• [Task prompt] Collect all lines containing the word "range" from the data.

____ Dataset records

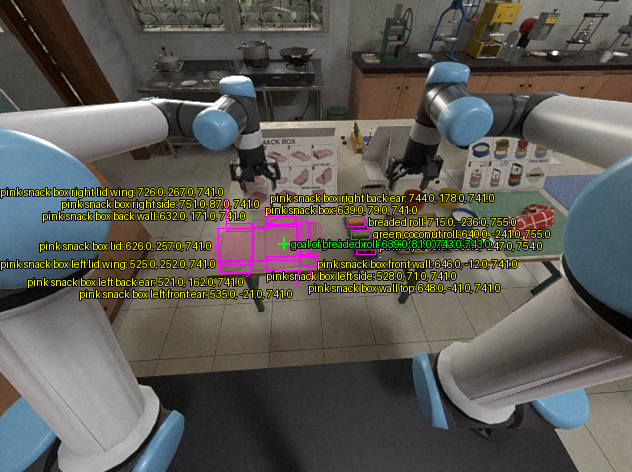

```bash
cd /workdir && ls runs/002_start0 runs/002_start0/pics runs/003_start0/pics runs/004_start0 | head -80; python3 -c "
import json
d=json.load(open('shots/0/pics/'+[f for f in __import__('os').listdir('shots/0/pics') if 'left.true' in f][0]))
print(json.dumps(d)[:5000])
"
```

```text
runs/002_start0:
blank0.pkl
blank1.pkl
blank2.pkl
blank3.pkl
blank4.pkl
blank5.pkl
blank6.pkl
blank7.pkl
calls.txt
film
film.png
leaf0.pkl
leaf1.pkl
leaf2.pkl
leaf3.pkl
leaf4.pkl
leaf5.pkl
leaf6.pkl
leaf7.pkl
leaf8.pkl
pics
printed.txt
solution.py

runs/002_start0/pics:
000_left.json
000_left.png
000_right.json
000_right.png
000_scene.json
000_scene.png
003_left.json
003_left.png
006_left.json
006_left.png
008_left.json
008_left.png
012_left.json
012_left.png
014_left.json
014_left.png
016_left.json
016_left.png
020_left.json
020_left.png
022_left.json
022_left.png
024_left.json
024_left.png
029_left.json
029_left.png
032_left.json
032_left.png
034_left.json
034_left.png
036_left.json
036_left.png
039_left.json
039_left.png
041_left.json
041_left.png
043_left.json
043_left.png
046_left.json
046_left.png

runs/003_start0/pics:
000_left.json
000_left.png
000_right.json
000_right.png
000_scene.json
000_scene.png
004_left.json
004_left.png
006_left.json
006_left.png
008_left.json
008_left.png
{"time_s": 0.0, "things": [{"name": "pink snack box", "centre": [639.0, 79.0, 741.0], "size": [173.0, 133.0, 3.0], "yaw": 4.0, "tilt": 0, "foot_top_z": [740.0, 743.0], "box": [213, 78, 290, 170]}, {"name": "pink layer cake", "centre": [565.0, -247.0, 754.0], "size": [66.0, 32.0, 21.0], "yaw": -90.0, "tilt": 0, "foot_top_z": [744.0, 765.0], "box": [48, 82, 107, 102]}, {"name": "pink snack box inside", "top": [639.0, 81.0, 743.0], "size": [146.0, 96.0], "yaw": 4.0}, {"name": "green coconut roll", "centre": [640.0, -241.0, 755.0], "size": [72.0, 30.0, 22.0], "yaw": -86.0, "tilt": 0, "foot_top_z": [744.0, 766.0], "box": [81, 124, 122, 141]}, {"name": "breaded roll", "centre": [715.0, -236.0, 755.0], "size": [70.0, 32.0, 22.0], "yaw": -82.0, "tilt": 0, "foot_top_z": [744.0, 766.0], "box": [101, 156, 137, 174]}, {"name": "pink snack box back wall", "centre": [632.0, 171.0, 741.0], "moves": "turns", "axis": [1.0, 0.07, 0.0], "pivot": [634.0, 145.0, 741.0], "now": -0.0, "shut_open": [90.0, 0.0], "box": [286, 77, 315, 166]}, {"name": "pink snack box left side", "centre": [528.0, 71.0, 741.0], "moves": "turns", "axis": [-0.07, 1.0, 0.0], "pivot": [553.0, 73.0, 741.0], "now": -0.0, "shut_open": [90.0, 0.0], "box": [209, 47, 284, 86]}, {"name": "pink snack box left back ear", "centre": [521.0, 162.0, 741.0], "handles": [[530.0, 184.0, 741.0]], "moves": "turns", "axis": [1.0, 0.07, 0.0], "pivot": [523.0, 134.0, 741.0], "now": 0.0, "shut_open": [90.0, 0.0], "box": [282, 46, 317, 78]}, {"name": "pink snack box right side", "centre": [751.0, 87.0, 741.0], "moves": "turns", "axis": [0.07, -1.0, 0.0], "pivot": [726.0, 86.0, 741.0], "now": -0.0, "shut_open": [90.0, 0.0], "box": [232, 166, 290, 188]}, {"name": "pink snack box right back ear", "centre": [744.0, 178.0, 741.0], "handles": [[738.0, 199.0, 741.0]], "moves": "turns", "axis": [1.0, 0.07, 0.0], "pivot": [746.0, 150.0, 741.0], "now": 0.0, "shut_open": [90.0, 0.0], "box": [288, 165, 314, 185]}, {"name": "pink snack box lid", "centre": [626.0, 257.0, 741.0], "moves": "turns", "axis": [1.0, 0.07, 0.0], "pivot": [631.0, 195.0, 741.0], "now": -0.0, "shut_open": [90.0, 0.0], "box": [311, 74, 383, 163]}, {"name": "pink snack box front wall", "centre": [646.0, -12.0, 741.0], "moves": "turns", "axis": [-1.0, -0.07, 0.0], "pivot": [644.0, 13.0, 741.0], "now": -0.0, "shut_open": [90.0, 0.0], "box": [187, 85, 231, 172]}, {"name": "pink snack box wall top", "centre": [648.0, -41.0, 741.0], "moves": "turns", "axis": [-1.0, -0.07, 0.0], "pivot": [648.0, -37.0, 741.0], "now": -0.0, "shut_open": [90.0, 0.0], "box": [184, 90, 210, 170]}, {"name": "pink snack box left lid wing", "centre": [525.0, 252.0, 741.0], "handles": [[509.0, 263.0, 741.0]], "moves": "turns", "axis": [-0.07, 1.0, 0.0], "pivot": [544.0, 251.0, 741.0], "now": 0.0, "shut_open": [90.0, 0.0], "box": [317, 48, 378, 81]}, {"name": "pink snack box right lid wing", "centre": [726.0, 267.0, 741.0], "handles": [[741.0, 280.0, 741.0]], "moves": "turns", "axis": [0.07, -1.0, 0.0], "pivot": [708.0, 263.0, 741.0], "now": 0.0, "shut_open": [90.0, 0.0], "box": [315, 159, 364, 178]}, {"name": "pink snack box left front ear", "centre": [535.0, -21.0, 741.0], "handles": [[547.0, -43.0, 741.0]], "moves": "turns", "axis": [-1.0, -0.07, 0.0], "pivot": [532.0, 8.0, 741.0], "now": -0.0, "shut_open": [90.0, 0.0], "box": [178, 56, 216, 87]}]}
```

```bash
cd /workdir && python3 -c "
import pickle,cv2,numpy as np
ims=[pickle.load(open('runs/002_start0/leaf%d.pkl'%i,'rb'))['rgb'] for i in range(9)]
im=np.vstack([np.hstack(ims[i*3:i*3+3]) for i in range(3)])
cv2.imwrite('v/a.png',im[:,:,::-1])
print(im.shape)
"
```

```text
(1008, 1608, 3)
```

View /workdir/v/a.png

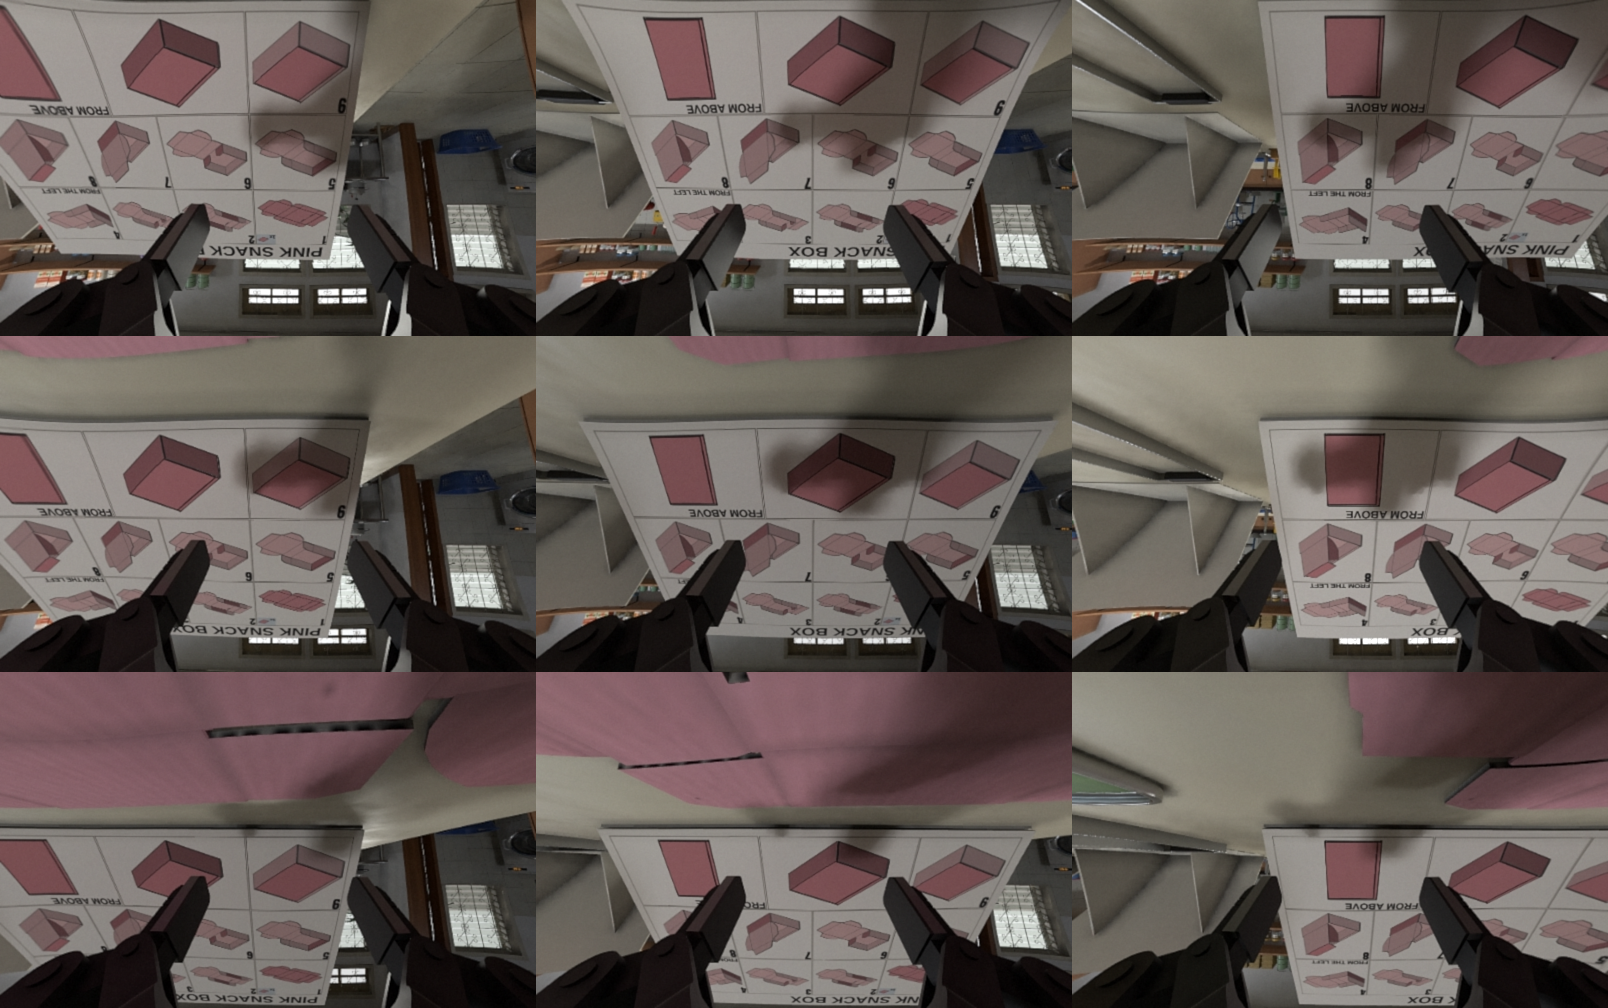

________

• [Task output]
ims=[pickle.load(open('runs/002_start0/leaf%d.pkl'%i,'rb'))['rgb'] for i in range(9)]
im=np.vstack([np.hstack(ims[i*3:i*3+3]) for i in range(3)])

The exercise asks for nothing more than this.